- Leliwa coat of arms
- Born: 25 March 1797 Bromberg, German Empire
- Died: 17 September 1852 (aged 55) Smogulec, German Empire
- Other names: Józef Napoleon, Joseph Chapman, O'Brien
- Occupations: Insurgent, independence and national activist
- Known for: Creator of t1939)
- Spouse: Eleonora Czarnecka
- Children: Bogdan Hutten-Czapski
- Family: Leliva family
- Awards: Golden Cross of the Virtuti Militari

= Józef Napoleon Hutten-Czapski =

Polish activist and insurgent (1797–1852)

Józef Napoleon Hutten-Czapski (1797-1852), from the Polish noble Leliwa family, was an insurgent during the November Uprising and an independence activist.

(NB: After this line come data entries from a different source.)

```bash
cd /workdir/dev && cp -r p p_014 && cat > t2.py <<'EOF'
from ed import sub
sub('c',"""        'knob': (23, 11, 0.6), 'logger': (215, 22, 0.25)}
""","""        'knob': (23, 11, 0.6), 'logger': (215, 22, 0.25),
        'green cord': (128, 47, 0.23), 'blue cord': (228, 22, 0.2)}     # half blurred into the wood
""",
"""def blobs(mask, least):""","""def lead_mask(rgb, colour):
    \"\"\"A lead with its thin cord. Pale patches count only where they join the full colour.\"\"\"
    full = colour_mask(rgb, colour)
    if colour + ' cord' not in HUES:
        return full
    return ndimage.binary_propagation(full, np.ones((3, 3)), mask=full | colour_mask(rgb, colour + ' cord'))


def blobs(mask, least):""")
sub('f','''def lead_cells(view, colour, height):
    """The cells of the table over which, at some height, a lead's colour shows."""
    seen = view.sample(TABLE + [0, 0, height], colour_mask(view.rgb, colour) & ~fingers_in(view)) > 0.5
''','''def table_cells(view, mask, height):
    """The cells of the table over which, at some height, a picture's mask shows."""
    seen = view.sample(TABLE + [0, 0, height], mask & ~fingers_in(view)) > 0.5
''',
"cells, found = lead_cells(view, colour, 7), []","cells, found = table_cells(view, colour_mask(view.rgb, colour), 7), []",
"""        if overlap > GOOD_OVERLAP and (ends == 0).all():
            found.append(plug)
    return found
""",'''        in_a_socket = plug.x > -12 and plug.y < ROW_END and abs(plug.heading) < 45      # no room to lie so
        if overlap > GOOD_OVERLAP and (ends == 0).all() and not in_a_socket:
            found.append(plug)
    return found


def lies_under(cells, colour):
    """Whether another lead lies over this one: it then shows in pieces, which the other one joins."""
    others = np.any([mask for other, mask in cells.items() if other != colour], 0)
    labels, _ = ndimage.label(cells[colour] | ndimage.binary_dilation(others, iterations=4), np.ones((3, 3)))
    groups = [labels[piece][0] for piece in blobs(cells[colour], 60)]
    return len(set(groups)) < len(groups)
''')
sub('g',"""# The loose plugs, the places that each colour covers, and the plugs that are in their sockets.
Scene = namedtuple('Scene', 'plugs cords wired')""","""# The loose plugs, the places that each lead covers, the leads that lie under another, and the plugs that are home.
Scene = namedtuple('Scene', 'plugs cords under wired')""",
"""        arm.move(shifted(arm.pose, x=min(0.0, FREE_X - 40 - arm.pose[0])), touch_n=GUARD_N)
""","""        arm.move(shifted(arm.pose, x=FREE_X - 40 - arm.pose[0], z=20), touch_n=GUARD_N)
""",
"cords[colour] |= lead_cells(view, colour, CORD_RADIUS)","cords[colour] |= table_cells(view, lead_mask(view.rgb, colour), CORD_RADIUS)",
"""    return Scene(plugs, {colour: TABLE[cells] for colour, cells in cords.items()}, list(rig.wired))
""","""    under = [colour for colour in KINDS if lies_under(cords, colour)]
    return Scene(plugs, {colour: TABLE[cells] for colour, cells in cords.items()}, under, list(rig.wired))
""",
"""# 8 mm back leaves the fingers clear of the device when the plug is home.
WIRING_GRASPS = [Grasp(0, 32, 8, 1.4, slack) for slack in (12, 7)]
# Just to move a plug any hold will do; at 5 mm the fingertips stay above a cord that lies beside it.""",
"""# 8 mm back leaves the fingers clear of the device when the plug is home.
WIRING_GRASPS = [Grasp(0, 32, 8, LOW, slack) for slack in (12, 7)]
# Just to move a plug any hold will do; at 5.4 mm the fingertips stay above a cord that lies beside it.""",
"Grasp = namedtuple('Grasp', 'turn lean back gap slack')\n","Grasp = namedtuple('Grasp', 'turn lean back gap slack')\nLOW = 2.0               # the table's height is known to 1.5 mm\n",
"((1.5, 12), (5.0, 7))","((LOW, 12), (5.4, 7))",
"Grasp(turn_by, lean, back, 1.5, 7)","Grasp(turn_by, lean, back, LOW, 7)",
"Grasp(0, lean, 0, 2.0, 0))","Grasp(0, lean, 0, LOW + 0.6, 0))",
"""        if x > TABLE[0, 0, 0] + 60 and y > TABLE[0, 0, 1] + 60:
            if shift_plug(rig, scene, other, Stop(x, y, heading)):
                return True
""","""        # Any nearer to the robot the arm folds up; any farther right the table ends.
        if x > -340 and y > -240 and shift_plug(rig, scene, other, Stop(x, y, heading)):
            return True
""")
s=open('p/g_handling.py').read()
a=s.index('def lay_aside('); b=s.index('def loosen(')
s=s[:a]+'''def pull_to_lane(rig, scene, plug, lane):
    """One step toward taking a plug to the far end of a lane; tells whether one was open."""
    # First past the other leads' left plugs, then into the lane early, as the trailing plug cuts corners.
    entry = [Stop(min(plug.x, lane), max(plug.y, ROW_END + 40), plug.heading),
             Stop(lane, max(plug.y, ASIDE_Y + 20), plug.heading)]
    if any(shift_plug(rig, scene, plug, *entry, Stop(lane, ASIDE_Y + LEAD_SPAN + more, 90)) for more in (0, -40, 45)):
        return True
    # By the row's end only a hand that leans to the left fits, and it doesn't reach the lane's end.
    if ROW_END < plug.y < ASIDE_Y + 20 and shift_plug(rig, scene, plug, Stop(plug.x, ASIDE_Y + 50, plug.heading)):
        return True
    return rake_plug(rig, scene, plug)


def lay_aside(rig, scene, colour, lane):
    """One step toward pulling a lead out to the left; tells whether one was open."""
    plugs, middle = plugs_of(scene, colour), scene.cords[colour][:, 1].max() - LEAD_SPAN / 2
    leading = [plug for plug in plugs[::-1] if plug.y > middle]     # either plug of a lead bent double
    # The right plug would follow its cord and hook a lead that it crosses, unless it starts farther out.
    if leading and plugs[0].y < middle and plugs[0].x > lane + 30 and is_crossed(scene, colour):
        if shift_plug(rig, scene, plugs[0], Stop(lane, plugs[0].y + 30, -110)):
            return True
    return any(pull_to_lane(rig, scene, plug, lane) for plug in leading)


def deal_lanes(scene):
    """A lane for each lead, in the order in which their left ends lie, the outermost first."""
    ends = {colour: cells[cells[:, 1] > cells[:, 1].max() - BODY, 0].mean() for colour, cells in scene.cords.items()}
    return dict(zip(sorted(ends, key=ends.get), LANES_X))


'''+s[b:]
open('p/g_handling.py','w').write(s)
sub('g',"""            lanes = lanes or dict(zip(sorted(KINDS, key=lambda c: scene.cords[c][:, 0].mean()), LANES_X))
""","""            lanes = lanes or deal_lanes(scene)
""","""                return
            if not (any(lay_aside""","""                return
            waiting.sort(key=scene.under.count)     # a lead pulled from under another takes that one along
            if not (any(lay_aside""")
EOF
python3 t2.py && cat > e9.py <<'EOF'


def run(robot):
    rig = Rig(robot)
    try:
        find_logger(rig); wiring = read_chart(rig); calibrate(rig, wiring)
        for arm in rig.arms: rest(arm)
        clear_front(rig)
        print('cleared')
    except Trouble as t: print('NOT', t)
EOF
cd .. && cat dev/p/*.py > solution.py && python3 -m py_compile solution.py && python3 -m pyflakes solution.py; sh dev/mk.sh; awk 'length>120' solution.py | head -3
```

He was the father of Bogdan Hutten-Czapski.

==Biography==
===Youth===
Józef Napoleon was born on 25 March 1797, in then Bromberg. He was the son of Kornelia née Plewińska and Józef Hutten-Czapski (1760-1810), a count and general in the Crown Army. He received his first education in Bromberg, then studied at the Piarists college in Warsaw, from where he graduated in 1815.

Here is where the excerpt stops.